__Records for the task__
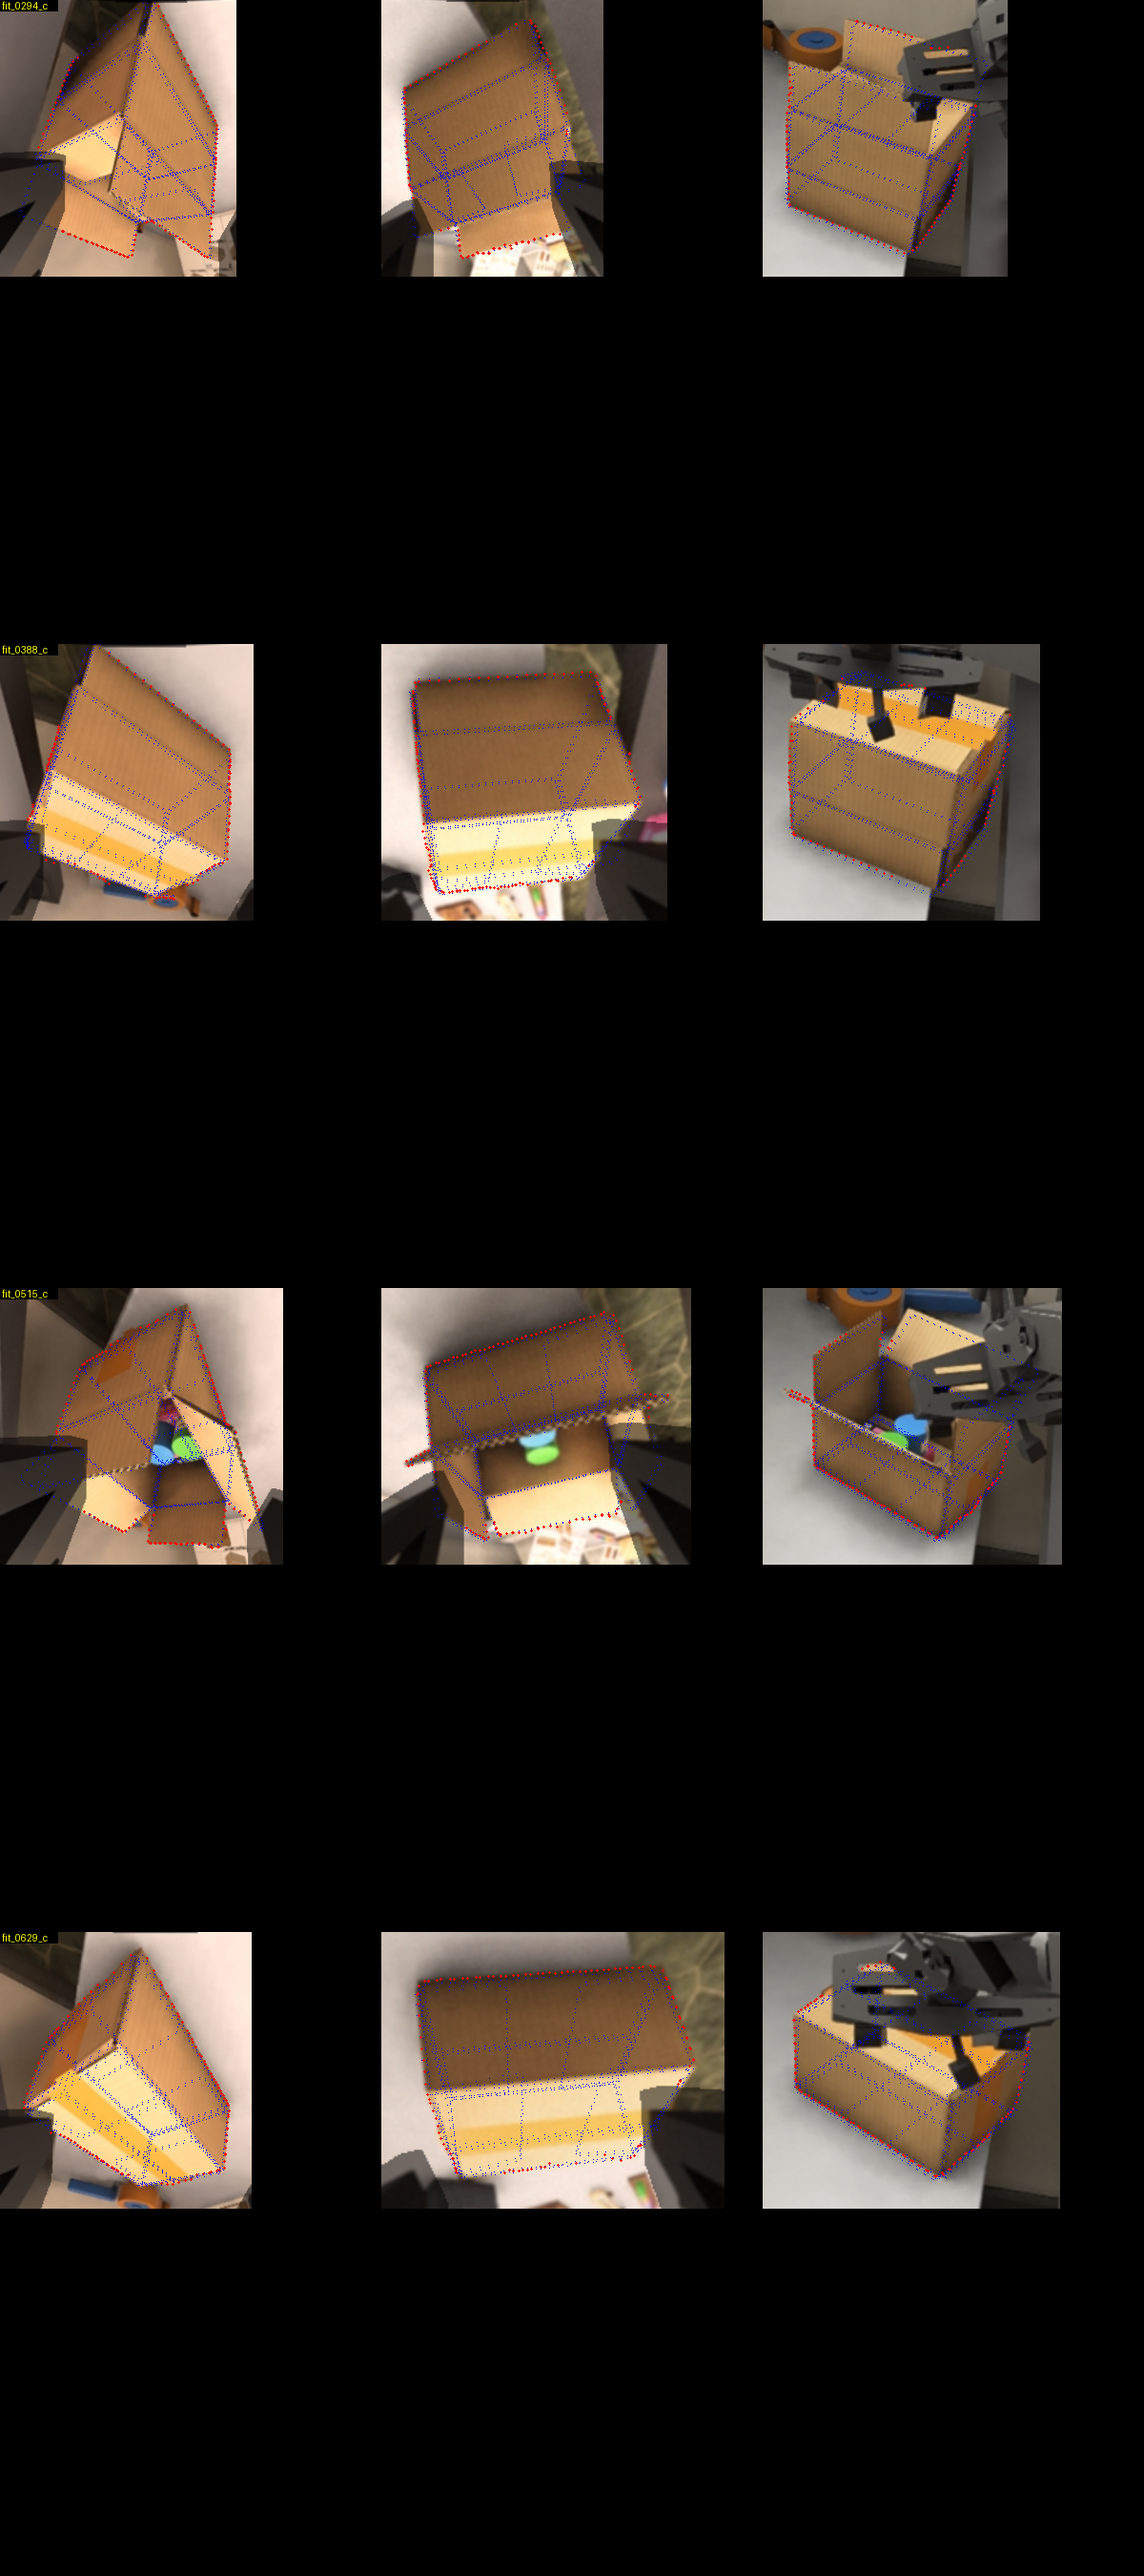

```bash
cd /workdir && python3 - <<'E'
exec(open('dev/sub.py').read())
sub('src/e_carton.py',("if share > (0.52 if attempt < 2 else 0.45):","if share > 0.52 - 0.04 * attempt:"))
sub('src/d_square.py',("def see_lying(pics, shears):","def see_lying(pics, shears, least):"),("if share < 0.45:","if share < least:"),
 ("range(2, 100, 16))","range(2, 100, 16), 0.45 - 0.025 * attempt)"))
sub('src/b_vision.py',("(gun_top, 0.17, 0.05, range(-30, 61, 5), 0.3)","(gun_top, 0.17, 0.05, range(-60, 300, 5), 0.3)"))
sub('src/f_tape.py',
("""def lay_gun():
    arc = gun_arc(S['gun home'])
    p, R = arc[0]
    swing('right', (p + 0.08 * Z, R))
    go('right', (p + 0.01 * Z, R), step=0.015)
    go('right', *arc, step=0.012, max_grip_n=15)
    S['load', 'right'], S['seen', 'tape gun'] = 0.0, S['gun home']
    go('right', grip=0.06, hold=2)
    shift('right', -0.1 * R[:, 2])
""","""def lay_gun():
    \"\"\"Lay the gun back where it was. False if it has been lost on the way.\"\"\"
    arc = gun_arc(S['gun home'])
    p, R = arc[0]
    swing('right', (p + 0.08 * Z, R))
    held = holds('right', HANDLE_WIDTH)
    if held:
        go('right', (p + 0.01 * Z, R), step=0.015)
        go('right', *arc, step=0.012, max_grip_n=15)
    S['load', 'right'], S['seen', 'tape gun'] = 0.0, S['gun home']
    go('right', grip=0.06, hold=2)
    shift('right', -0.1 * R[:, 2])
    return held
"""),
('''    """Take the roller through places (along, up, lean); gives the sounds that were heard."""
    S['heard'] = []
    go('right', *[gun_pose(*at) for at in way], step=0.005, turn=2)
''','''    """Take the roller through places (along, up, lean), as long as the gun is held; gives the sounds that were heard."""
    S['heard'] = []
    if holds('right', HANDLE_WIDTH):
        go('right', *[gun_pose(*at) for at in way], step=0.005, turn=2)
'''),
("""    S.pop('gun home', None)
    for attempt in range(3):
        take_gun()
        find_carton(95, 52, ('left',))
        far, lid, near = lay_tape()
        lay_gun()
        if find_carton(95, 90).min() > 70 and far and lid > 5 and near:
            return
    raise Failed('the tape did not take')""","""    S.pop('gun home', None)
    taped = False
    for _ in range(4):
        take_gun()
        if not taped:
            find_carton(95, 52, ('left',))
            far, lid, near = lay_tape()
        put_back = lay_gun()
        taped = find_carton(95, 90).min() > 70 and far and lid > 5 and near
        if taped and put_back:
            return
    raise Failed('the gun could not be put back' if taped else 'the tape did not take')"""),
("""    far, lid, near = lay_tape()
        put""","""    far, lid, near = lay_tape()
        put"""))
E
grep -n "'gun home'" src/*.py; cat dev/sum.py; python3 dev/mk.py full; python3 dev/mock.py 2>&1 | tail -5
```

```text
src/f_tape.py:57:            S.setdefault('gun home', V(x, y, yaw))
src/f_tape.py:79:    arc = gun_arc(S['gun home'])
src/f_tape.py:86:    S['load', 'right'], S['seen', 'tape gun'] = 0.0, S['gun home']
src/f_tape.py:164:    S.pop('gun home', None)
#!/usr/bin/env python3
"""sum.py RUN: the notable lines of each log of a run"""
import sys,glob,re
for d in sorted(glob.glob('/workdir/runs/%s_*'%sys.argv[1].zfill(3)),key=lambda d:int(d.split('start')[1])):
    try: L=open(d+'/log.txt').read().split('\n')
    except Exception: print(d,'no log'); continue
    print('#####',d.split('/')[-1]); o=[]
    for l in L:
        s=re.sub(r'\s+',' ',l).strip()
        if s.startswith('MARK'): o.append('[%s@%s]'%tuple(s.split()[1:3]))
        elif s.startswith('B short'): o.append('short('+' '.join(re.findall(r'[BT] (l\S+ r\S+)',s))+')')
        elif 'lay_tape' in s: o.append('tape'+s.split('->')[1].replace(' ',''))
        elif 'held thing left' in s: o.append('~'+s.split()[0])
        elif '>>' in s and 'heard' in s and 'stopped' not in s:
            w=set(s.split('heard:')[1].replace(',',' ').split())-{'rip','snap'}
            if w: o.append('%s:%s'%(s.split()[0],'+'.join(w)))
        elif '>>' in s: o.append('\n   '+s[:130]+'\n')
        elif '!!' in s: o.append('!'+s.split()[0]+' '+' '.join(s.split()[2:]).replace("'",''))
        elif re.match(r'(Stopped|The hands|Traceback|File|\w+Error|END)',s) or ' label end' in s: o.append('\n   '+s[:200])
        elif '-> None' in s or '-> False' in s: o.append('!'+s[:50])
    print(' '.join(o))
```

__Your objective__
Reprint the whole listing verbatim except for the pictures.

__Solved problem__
```bash
cd /workdir && python3 - <<'E'
exec(open('dev/sub.py').read())
sub('src/e_carton.py',("if share > (0.52 if attempt < 2 else 0.45):","if share > 0.52 - 0.04 * attempt:"))
sub('src/d_square.py',("def see_lying(pics, shears):","def see_lying(pics, shears, least):"),("if share < 0.45:","if share < least:"),
 ("range(2, 100, 16))","range(2, 100, 16), 0.45 - 0.025 * attempt)"))
sub('src/b_vision.py',("(gun_top, 0.17, 0.05, range(-30, 61, 5), 0.3)","(gun_top, 0.17, 0.05, range(-60, 300, 5), 0.3)"))
sub('src/f_tape.py',
("""def lay_gun():
    arc = gun_arc(S['gun home'])
    p, R = arc[0]
    swing('right', (p + 0.08 * Z, R))
    go('right', (p + 0.01 * Z, R), step=0.015)
    go('right', *arc, step=0.012, max_grip_n=15)
    S['load', 'right'], S['seen', 'tape gun'] = 0.0, S['gun home']
    go('right', grip=0.06, hold=2)
    shift('right', -0.1 * R[:, 2])
""","""def lay_gun():
    \"\"\"Lay the gun back where it was. False if it has been lost on the way.\"\"\"
    arc = gun_arc(S['gun home'])
    p, R = arc[0]
    swing('right', (p + 0.08 * Z, R))
    held = holds('right', HANDLE_WIDTH)
    if held:
        go('right', (p + 0.01 * Z, R), step=0.015)
        go('right', *arc, step=0.012, max_grip_n=15)
    S['load', 'right'], S['seen', 'tape gun'] = 0.0, S['gun home']
    go('right', grip=0.06, hold=2)
    shift('right', -0.1 * R[:, 2])
    return held
"""),
('''    """Take the roller through places (along, up, lean); gives the sounds that were heard."""
    S['heard'] = []
    go('right', *[gun_pose(*at) for at in way], step=0.005, turn=2)
''','''    """Take the roller through places (along, up, lean), as long as the gun is held; gives the sounds that were heard."""
    S['heard'] = []
    if holds('right', HANDLE_WIDTH):
        go('right', *[gun_pose(*at) for at in way], step=0.005, turn=2)
'''),
("""    S.pop('gun home', None)
    for attempt in range(3):
        take_gun()
        find_carton(95, 52, ('left',))
        far, lid, near = lay_tape()
        lay_gun()
        if find_carton(95, 90).min() > 70 and far and lid > 5 and near:
            return
    raise Failed('the tape did not take')""","""    S.pop('gun home', None)
    taped = False
    for _ in range(4):
        take_gun()
        if not taped:
            find_carton(95, 52, ('left',))
            far, lid, near = lay_tape()
        put_back = lay_gun()
        taped = find_carton(95, 90).min() > 70 and far and lid > 5 and near
        if taped and put_back:
            return
    raise Failed('the gun could not be put back' if taped else 'the tape did not take')"""),
("""    far, lid, near = lay_tape()
        put""","""    far, lid, near = lay_tape()
        put"""))
E
grep -n "'gun home'" src/*.py; cat dev/sum.py; python3 dev/mk.py full; python3 dev/mock.py 2>&1 | tail -5
```

```text
src/f_tape.py:57:            S.setdefault('gun home', V(x, y, yaw))
src/f_tape.py:79:    arc = gun_arc(S['gun home'])
src/f_tape.py:86:    S['load', 'right'], S['seen', 'tape gun'] = 0.0, S['gun home']
src/f_tape.py:164:    S.pop('gun home', None)
#!/usr/bin/env python3
"""sum.py RUN: the notable lines of each log of a run"""
import sys,glob,re
for d in sorted(glob.glob('/workdir/runs/%s_*'%sys.argv[1].zfill(3)),key=lambda d:int(d.split('start')[1])):
    try: L=open(d+'/log.txt').read().split('\n')
    except Exception: print(d,'no log'); continue
    print('#####',d.split('/')[-1]); o=[]
    for l in L:
        s=re.sub(r'\s+',' ',l).strip()
        if s.startswith('MARK'): o.append('[%s@%s]'%tuple(s.split()[1:3]))
        elif s.startswith('B short'): o.append('short('+' '.join(re.findall(r'[BT] (l\S+ r\S+)',s))+')')
        elif 'lay_tape' in s: o.append('tape'+s.split('->')[1].replace(' ',''))
        elif 'held thing left' in s: o.append('~'+s.split()[0])
        elif '>>' in s and 'heard' in s and 'stopped' not in s:
            w=set(s.split('heard:')[1].replace(',',' ').split())-{'rip','snap'}
            if w: o.append('%s:%s'%(s.split()[0],'+'.join(w)))
        elif '>>' in s: o.append('\n   '+s[:130]+'\n')
        elif '!!' in s: o.append('!'+s.split()[0]+' '+' '.join(s.split()[2:]).replace("'",''))
        elif re.match(r'(Stopped|The hands|Traceback|File|\w+Error|END)',s) or ' label end' in s: o.append('\n   '+s[:200])
        elif '-> None' in s or '-> False' in s: o.append('!'+s[:50])
    print(' '.join(o))
```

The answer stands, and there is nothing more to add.